How do you compose a subjective experience in VR versus a movie like Operator?

It’s exciting because no one understands how to do it. There’s nowhere you can study it, not even to check out other VR projects to see what they’ve done because it’s still not that accessible. There’s a lot of figuring yourself. We have our own Oculus headsets we used to develop this. Sometimes we go to VR conferences to see other content but for the most part, it’s a product that hasn’t hit the market yet.

How about video games, which you’ve worked on — and also are a subjective technological experiences?

In some ways it’s like video games but the experience is different. The Surrogate isn’t a game but an “interactive film,” which did a really good job figuring out new territory of VR. It’s 12 minutes long, it’s spherical, meaning rather than a 16x9 frame you’re in the film anywhere you look, behind you, up, down, you can walk around. It’s this hybrid of CG shot with a spherical camera, [with] real characters. Not avatars.

As you go around, some of the music [are] used the [whole] time to support the narrative. There’s this other type located in spaces. If you go to that space, you’ll hear it but if you’re not, you don’t. There’s a lot you need to communicate when you’re in a film to make the story work so people don’t miss important parts but [in VR] you don’t have control over the user. The user can wander anywhere.

The score [in VR] helps the emotional arc be communicated, whether they’re paying attention in the performance or not. You’ve got to use the score to bring things together because you don’t have control. This is interesting for me because internally, in the character you’re inside of it’s a psychological thriller for that character inside their mind and body, but in the outside world it’s not. It’s people moving around and talking, not a regular thriller with action.
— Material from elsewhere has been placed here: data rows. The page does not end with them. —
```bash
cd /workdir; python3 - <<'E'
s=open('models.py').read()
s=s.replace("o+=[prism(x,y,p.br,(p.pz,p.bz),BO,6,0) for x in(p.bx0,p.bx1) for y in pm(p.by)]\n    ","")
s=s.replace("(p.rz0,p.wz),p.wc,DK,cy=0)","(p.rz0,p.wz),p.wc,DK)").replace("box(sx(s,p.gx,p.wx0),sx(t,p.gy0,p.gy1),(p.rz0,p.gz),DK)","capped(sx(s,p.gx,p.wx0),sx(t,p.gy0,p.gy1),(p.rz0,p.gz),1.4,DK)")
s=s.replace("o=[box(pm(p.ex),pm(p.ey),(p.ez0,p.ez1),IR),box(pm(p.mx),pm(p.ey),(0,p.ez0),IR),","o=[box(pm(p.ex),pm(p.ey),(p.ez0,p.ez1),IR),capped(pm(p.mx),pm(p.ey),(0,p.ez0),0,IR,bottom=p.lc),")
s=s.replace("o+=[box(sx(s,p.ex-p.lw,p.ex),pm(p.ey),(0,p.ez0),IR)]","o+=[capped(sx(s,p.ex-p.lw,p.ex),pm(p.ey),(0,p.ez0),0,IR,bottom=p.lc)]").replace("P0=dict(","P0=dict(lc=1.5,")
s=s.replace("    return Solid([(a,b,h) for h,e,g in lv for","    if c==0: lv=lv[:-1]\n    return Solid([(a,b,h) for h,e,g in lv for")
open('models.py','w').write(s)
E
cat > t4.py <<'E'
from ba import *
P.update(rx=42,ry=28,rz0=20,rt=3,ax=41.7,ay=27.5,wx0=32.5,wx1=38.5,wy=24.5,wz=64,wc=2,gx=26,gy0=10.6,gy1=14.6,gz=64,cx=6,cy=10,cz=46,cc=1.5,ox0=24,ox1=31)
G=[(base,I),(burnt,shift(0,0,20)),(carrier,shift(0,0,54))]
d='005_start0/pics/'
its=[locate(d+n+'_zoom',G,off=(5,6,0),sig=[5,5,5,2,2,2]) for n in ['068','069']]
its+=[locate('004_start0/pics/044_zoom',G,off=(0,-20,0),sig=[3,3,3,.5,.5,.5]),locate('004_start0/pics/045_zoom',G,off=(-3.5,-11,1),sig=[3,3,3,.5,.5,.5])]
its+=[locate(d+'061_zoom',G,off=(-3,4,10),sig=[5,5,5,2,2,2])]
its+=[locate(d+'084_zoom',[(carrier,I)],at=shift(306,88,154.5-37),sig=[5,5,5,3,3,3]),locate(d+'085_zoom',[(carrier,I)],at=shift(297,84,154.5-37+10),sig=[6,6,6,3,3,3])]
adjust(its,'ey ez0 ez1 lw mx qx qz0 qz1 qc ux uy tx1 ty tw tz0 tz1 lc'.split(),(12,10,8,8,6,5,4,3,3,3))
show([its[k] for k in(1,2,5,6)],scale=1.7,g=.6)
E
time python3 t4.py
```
'The Surrogate' being demoed at a VR conference.

CW3PR

Camera angles in films communicate narrative and theme, which music intensifies. In VR, it seems like music is doing all the work.

It’s hard to figure out too because when I’m composing, I can’t experience it. I can’t demo it because you can’t compose with the headset on. In a film, you can watch it, put in the music and watch it again and have a bunch of people sit down together and talk about it.

VR is similar to theater actually. Some people have good seats, some people have bad seats. They’re looking at all angles. From the musical perspective, you know how things are going to sync. You don’t have to guess how they’re going to feel on stage when you’re working on it. [In VR] you’re guessing, imagining it in your mind, materials you’re referencing that are helping inform you of how things are supposed to look and feel on the end.

It’s never finished. It just keeps changing. The Surrogate, we just finished doing the latest update to it. Then we’ll keep working on it for a long time based on what we learn. Things are slower because you’re relying on programmers, things break all the time inside the system. It’s so different.

How long do you think it will take for composers to find the rhythm for music in VR?

Figuring out how to write music for VR will take as long as figuring out the other elements. I think three to five years until it starts getting to a point it’s working and part of everyone’s lives. This year, VR will be heading to market. It will probably take years to improve the prototype and figure out how to create content but I see it happening around 2020, when it’s a well-developed form. Film took a long time too. There were great films from the beginning, Charlie Chaplin and stuff like that, but to develop that technology took a long time until its golden age. We’re still far away from that but it’s happening now. We’re going to start seeing it this year. It’s exciting.